Understanding the Taylor Expansion is crucial for grasping the foundation of many numerical methods. In simple terms, the Taylor Expansion is a way of expressing a function as an infinite sum of terms. These terms are calculated from the values of the function's derivatives at a single point. The general form of a Taylor series expansion for a function around a point 'a' is given by:
\[ f(x) = f(a) + f'(a)(x-a) + \frac{1}{2}f''(a)(x-a)^2 + \cdots + \frac{f^{(n)}(a)}{n!}(x-a)^n + R_n(x)\],where \( R_n(x) \) is the remainder term that accounts for the error in the approximation when using a finite number of terms.
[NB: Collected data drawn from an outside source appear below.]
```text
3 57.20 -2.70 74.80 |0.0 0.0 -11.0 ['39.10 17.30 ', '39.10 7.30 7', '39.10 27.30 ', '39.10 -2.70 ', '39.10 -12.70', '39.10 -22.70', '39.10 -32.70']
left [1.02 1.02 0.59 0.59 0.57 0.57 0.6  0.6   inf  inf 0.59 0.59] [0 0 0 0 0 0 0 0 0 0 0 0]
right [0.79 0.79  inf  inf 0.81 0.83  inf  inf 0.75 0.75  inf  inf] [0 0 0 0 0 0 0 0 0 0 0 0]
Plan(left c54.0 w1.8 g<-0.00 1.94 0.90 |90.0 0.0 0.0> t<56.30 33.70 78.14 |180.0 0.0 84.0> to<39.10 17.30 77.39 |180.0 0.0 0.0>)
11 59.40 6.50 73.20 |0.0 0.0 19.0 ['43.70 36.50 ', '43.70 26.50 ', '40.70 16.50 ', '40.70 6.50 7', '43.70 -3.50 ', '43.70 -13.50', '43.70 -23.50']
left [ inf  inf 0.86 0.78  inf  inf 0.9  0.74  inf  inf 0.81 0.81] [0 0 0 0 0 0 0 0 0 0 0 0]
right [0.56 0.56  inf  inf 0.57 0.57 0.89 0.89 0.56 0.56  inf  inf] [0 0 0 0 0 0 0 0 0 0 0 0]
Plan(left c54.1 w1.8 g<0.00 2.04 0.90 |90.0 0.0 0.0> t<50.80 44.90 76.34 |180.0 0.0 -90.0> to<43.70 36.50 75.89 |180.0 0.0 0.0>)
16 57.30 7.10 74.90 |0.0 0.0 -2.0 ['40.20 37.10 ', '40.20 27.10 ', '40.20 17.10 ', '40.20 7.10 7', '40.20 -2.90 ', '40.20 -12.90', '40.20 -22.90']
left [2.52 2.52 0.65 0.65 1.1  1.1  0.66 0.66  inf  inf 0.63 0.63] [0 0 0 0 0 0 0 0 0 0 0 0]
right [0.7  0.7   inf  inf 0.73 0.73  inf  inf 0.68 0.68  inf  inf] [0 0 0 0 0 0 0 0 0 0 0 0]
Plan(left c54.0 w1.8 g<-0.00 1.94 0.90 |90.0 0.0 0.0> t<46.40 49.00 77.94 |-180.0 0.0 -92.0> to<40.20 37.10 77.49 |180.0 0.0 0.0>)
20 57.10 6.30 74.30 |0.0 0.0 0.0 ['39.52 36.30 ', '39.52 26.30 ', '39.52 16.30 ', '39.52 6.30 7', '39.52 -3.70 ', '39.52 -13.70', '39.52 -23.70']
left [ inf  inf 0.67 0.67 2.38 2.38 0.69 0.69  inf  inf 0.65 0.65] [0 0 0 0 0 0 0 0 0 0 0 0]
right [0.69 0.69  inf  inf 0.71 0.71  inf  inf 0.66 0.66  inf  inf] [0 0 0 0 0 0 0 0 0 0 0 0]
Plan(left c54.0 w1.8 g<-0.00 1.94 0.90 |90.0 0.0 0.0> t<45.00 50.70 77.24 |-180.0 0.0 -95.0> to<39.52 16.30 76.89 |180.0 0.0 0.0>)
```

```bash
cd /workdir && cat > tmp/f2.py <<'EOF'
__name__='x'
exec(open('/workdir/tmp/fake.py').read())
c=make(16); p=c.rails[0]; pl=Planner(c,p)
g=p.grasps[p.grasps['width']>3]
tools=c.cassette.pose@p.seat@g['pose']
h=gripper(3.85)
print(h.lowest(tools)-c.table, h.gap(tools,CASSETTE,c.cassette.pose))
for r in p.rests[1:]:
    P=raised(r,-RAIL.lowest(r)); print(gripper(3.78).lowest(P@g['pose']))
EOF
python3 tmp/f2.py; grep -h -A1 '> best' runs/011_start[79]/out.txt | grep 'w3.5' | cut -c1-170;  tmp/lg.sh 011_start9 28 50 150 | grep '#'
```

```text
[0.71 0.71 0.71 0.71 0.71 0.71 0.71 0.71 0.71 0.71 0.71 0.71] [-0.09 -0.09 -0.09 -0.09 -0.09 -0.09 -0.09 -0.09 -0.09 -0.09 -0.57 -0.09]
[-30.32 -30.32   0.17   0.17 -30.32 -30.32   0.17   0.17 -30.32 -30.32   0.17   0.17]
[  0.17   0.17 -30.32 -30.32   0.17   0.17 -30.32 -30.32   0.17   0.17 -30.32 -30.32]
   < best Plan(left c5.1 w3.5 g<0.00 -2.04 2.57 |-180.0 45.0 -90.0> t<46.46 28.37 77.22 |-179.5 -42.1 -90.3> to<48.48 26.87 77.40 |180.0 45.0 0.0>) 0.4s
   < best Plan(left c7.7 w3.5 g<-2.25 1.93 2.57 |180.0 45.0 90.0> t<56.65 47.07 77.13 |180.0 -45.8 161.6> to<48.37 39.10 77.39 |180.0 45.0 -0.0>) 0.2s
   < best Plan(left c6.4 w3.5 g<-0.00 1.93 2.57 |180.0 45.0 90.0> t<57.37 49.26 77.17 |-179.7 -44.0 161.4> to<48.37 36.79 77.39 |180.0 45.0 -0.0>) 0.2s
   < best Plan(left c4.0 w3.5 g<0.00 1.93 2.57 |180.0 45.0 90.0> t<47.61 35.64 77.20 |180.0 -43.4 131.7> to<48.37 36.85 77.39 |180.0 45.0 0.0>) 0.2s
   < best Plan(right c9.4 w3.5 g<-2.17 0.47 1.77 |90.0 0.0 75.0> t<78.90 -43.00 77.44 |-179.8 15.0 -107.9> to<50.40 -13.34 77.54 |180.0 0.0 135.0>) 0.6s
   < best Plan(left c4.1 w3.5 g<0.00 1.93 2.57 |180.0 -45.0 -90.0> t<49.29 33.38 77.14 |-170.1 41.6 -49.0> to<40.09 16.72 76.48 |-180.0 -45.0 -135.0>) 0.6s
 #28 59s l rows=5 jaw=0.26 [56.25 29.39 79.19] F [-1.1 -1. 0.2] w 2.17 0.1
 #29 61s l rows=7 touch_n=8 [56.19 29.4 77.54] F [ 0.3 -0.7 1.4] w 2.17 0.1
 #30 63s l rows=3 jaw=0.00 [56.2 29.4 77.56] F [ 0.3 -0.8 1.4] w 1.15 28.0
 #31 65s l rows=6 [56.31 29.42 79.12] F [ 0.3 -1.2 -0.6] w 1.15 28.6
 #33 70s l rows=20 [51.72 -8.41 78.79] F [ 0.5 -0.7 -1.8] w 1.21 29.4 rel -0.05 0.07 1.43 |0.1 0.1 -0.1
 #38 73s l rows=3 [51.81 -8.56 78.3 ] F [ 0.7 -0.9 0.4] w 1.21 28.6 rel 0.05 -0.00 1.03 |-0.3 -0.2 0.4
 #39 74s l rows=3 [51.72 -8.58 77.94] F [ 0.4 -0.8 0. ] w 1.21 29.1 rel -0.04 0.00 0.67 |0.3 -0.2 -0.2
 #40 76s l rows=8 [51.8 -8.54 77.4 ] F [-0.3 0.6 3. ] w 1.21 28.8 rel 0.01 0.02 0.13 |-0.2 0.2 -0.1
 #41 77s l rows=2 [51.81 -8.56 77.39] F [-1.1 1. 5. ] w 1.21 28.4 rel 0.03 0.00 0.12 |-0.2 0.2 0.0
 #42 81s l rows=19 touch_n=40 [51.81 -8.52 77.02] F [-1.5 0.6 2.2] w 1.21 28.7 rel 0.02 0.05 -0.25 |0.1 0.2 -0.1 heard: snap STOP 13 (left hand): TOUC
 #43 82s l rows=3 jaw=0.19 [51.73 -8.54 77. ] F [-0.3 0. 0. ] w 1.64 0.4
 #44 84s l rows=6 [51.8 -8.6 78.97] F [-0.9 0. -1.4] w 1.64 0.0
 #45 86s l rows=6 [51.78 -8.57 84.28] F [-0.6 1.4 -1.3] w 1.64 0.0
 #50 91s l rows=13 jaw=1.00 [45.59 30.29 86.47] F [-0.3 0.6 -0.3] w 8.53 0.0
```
When we apply this concept to derive a third-order method for solving equations, we essentially use a truncated Taylor series with three terms plus the remainder, and seek a value that sets this approximation to zero, thus finding a root of the original function.

Quadratic Equation

At the heart of the problem lies the ubiquitous quadratic equation, a fundamental expression that can be written in the general form \( ax^2 + bx + c = 0 \), where 'a', 'b', and 'c' represent constants. The solutions to this equation, known as roots, determine the points at which the quadratic function intersects the x-axis when plotted on a graph. In the context of deriving a third-order method for equation solving, we encounter a quadratic equation when setting the Taylor expansion equal to zero. We solve this quadratic equation to obtain two possible solutions for the next approximation of the root. The ability to efficiently solve quadratic equations is integral to progressing towards higher-order numerical methods, offering insight into the nature of polynomial functions.

Order of Convergence

The Order of Convergence is a concept in numerical analysis that measures the speed at which an iterative method approaches its limit, in our case, the root of a function. Specifically, if the sequence \( \{ x_n \} \) converges to a number 'L' and if positive constants \( \lambda \) and 'p' exist such that \[ \lim_{n \to \infty} \frac{|x_{n+1} - L|}{|x_n - L|^p} = \lambda \],then 'p' is called the order of convergence. For example, a method with cubic convergence, like the third-order method we're discussing, indicates that the error is reduced by a factor of the error at the previous step raised to the third power with each iteration. This is substantially faster than quadratic convergence, where the factor would be the square of the previous error. Understanding this concept helps in analyzing and comparing the efficiency of different iterative methods.

Iterative Methods

Iterative Methods are algorithms for solving complex equations where the exact solution is difficult to obtain. Their approach involves creating a sequence of approximations that converge to the true solution over time. It begins with an initial guess and improves it with each iteration, guided by certain rules or equations derived from the problem's mathematical properties. The third-order method described in our exercise is an iterative method that refines the solution by considering up to the second derivative of the function. Iterative methods, like the one detailed in the step-by-step solution, can vary in complexity and computational cost, often balancing the sophistication of the technique with practical considerations such as processing time and available computational resources.